In the presence of the Sun King:
In the mid-1990s, under Liberal prime minister Jean Chretien, there was the equivalent of 662 people employed on a full-time basis in the Privy Council Office, the bureaucracy that supports and advises the prime minister and his cabinet.
By 2010-11, that number swelled to 1,066, according to the office's annual performance reports.
During the same time, costs of running the office increased to $160 million from $79.7 million.
Every years thousands of tourists visit the national capital. There not being all that much to do in Ottawa they wander through the ByWard Market, get lost along Sparks Street and make a dutiful pilgrimage up Parliament Hill. Some even take the tour and walk through the Green Chamber itself, the fulcrum of Canadian democracy. When I took this rite of passage years ago one awestruck lady from Victoria remarked: "Wow. What power these people have."
Well, sort of.
The real power in Canada is not on Parliament Hill. Power lives in an elegant Second Empire building across the street, Langevin Block. It is here where the central organs of the Canadian state function: The Prime Minister's Office (PMO) and the Privy Council Office (PCO).
The former holds the minions of the Prime Minister. His enforcers, flacks and backroom operators who ensure that the will of the Canadian Sun King is carried out. The latter is the preserve of senior bureaucrats and high flyers destined for great things in the public service. If the PMO represents the will of government, the PCO represents the how of government.
Dull stuff really. Politicians talking to bureaucrats about policy and politics. For most people the above description alone is a pretty surefire cure for insomnia. So far as people pay attention to politics in this country its not to the PMO and PCO, it is to Question Period. Whatever it's historical origins QP has long ago descended to the level of vulgar theatre.
Television is still the dominant news medium. It is how most people stay informed of current events. The internet appeals mostly to the young and the politically addicted. The former regard television news as an inefficient method of communication delivered at an arbitrary time.

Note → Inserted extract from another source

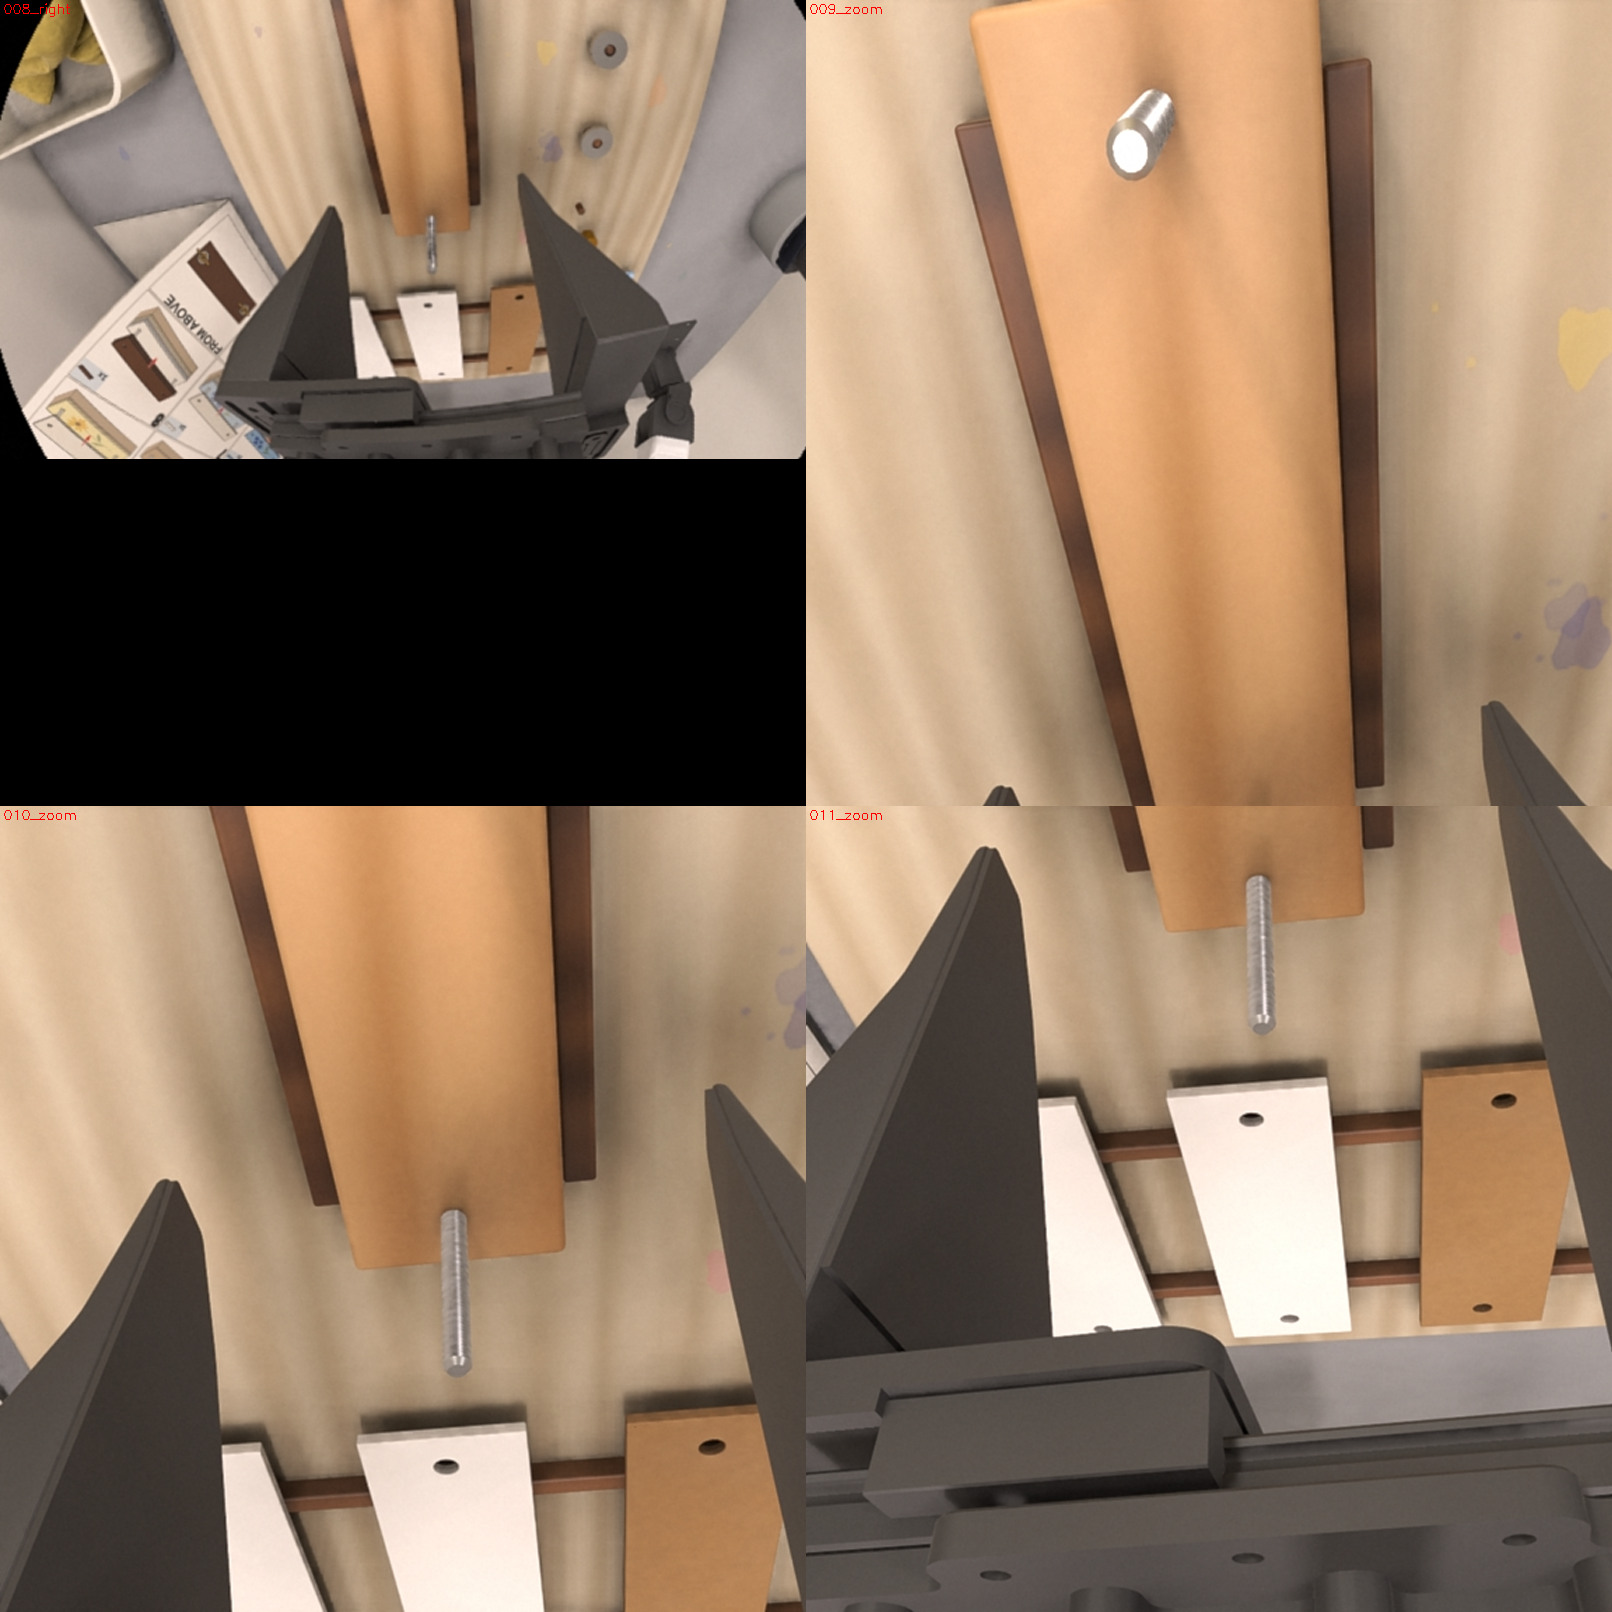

The latter find television news to be very thin gruel, preferring in years past magazines and newspapers. The young don't vote and the addicts have long ago made up their minds. This leaves the swing voters and their rabbit ears.
The sound bite, which has shrunk from about 30 seconds in the 1960s to 5 seconds today, is the principal method of political discourse in Canada. Typical TV news report: Backdrop of an entrance to Centre Block. Blow dried hack reports that the government came under fire today during Question Period. Clip shown of leading opposition MP yelling something at the government side. Second clip of a minister of the crown yelling something back. Third clip of the blow dried hack saying something ponderous though not terribly important.
Should time allow we'll also get the lobby shot or a scrum. The scrum seems to be dying out. All those reporters surrounding a politician is hazardous to everyone's health. It also makes the politicos especially touchy. All that sweating from the lights doesn't help. The lobby shot, with the pol standing at a microphone using Centre Block's interior Gothic glories as a backdrop, adds a certain gravitas to the bloviation.
This is but a small fraction of the politicking that goes on in Ottawa. Politics is in turn a small fraction of the wider and somewhat nebulous business of government. The posturing of pols does not sweep the streets, finance hospitals or ensure that the Army does not go into battle with another Ross Rifle. It's the bureaucrats and those under their direction that actually run government.
While this may cause discomfiture to those raised on notions of democratic supremacy, it is likely for the better. Most politicians have limited experience in administration and management. Their skill set lends itself to talking rather than doing. While the faults of bureaucracy are well known, they lie less in the men and women, many of whom are sincere individuals with great expertise in their fields. The problem is not the people, it's what we expect of them.
When the role of the government, at least at the federal level, was to deliver the mail, enforce some of the laws and keep the railroads from going bankrupt, the degree of governmental incompetence was kept to a reasonable minimum. Defence in those days being an Imperial responsibility, the blame could be easily shifted to London. Just as today the provinces blame the federal government for every surgery waiting list in the country.
Government long ago stopped just screwing up the mail deliveries. The modern Canadian public expects the government, not a specific level of government but just the nebulous abstraction called government, to educate, medicate, conserve, regulate and mediate every problem that confronts the nation. It is hard to imagine that a beaver fells a tree without the relevant department filing the relevant paperwork with the relevant official.
A small and highly focused government could be managed by talented amateurs (cabinet ministers) with the assistance of dedicated and low-key professionals (bureaucrats). A government that has become as complex and vast as ours requires, if it is to have even a modicum of coherence, professional management. To ensure that the bureaucrats are at least somewhat accountable to the elected power, the PMO has grown larger and larger. Partisan flacks monitoring grey paper-pushers.
When the welfare and regulatory state was first proposed one of its selling points was that it would bring democracy to capitalism, empowering the poor and middle class against the supposed malfeasors of wealth. Instead Big Government is crushing both democracy and capitalism under its own weight.
A Big PMO is the product of Big Government.